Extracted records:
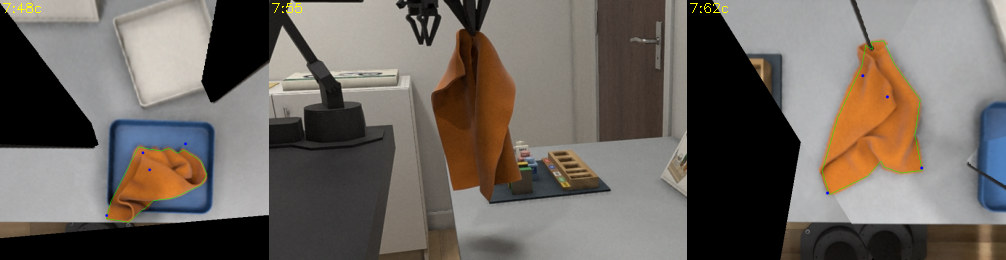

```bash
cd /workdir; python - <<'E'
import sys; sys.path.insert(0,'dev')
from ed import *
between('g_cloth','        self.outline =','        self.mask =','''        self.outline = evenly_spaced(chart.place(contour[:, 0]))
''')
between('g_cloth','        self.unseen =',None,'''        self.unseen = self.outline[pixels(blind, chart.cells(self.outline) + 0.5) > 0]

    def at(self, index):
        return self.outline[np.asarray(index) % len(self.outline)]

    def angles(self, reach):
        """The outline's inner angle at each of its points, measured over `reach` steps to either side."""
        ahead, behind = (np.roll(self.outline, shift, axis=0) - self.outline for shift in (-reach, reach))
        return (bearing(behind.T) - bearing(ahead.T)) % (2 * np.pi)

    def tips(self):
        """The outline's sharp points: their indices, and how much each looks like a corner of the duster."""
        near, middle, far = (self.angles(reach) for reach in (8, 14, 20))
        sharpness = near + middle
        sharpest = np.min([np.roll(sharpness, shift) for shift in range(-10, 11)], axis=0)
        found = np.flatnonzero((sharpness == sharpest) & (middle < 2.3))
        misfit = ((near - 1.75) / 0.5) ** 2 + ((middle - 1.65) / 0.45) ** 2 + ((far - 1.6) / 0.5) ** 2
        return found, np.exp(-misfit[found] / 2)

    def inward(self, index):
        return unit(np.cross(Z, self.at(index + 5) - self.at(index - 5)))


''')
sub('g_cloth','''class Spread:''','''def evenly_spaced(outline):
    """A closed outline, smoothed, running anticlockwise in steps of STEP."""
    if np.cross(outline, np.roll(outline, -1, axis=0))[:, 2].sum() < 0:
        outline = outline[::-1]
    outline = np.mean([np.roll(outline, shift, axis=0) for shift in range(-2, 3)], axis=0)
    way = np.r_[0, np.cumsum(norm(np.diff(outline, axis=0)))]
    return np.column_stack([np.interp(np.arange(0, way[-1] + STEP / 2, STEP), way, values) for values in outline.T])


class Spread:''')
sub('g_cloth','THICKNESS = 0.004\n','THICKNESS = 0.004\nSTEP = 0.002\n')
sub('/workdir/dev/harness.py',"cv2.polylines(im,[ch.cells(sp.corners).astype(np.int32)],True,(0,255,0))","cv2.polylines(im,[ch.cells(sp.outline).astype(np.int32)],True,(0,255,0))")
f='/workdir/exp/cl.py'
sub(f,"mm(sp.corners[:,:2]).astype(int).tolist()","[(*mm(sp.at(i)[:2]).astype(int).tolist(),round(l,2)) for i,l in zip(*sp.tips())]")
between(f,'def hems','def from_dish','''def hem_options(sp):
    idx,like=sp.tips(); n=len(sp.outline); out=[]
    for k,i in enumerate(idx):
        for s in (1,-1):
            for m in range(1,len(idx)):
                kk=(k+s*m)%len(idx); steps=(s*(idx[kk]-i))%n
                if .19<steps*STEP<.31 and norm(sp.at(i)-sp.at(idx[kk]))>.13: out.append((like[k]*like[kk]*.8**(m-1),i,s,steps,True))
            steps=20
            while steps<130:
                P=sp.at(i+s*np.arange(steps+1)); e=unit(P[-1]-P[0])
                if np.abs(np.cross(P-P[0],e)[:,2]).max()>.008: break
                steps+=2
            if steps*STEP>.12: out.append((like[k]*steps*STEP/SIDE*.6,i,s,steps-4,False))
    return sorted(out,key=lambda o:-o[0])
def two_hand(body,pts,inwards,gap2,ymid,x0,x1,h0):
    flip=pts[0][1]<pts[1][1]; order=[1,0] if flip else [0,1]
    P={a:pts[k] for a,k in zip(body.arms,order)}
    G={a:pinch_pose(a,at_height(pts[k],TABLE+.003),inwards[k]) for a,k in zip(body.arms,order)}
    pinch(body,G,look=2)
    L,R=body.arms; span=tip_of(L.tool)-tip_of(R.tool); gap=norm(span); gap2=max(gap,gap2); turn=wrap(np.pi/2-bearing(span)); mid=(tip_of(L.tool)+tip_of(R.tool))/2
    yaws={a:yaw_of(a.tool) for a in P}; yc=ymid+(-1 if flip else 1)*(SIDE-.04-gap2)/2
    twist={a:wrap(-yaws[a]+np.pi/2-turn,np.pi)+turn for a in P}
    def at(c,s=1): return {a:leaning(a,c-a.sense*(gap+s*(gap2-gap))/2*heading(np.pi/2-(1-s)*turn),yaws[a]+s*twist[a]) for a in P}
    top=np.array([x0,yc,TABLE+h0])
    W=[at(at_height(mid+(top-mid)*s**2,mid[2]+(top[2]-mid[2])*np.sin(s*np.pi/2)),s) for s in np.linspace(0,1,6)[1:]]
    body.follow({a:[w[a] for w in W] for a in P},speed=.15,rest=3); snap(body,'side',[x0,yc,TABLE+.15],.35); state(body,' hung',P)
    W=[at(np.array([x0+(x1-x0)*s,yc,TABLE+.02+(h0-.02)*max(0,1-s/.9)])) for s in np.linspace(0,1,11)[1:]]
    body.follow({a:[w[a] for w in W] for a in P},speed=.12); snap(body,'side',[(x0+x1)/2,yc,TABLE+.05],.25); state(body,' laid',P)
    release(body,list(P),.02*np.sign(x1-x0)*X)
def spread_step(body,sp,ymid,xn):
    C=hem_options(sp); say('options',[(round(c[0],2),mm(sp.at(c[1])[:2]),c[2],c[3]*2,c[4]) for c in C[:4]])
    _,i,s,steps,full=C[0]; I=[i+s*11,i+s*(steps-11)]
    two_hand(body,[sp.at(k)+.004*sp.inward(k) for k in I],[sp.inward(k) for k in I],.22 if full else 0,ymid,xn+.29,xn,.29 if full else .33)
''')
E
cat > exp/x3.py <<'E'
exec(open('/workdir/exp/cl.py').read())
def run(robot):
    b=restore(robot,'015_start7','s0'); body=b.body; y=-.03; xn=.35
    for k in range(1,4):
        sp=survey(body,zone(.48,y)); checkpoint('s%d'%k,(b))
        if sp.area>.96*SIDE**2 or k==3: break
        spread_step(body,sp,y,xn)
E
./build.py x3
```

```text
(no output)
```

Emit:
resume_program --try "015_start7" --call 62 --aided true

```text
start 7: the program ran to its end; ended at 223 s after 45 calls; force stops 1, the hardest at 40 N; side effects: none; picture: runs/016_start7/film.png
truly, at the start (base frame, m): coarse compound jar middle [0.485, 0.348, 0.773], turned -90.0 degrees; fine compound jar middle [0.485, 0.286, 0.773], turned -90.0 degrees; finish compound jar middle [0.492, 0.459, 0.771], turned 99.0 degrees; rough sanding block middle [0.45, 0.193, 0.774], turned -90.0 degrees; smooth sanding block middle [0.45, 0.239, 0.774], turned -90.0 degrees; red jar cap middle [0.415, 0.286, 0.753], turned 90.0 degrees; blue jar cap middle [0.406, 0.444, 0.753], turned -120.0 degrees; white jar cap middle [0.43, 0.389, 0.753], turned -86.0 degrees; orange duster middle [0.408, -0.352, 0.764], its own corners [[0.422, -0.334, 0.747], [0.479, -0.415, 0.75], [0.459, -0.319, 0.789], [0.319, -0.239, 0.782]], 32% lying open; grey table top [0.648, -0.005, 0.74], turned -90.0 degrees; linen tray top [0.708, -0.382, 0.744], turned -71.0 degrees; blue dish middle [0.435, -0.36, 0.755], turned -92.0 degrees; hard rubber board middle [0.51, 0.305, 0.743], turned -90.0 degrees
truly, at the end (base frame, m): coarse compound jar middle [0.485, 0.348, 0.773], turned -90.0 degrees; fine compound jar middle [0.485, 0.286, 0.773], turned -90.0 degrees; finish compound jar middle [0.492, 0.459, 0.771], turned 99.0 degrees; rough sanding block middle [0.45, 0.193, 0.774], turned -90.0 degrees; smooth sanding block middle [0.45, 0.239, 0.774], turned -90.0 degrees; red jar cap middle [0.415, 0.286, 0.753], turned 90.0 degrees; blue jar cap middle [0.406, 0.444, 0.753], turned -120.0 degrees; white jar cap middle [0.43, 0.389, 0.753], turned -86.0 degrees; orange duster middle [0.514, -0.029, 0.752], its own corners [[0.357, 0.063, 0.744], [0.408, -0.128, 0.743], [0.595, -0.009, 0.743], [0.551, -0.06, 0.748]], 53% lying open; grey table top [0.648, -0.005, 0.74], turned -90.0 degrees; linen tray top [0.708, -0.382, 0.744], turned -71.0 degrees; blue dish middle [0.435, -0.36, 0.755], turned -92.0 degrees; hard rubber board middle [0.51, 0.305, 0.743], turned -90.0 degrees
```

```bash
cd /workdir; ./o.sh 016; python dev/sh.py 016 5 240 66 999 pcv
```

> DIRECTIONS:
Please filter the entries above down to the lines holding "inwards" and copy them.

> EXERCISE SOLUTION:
def two_hand(body,pts,inwards,gap2,ymid,x0,x1,h0):
    G={a:pinch_pose(a,at_height(pts[k],TABLE+.003),inwards[k]) for a,k in zip(body.arms,order)}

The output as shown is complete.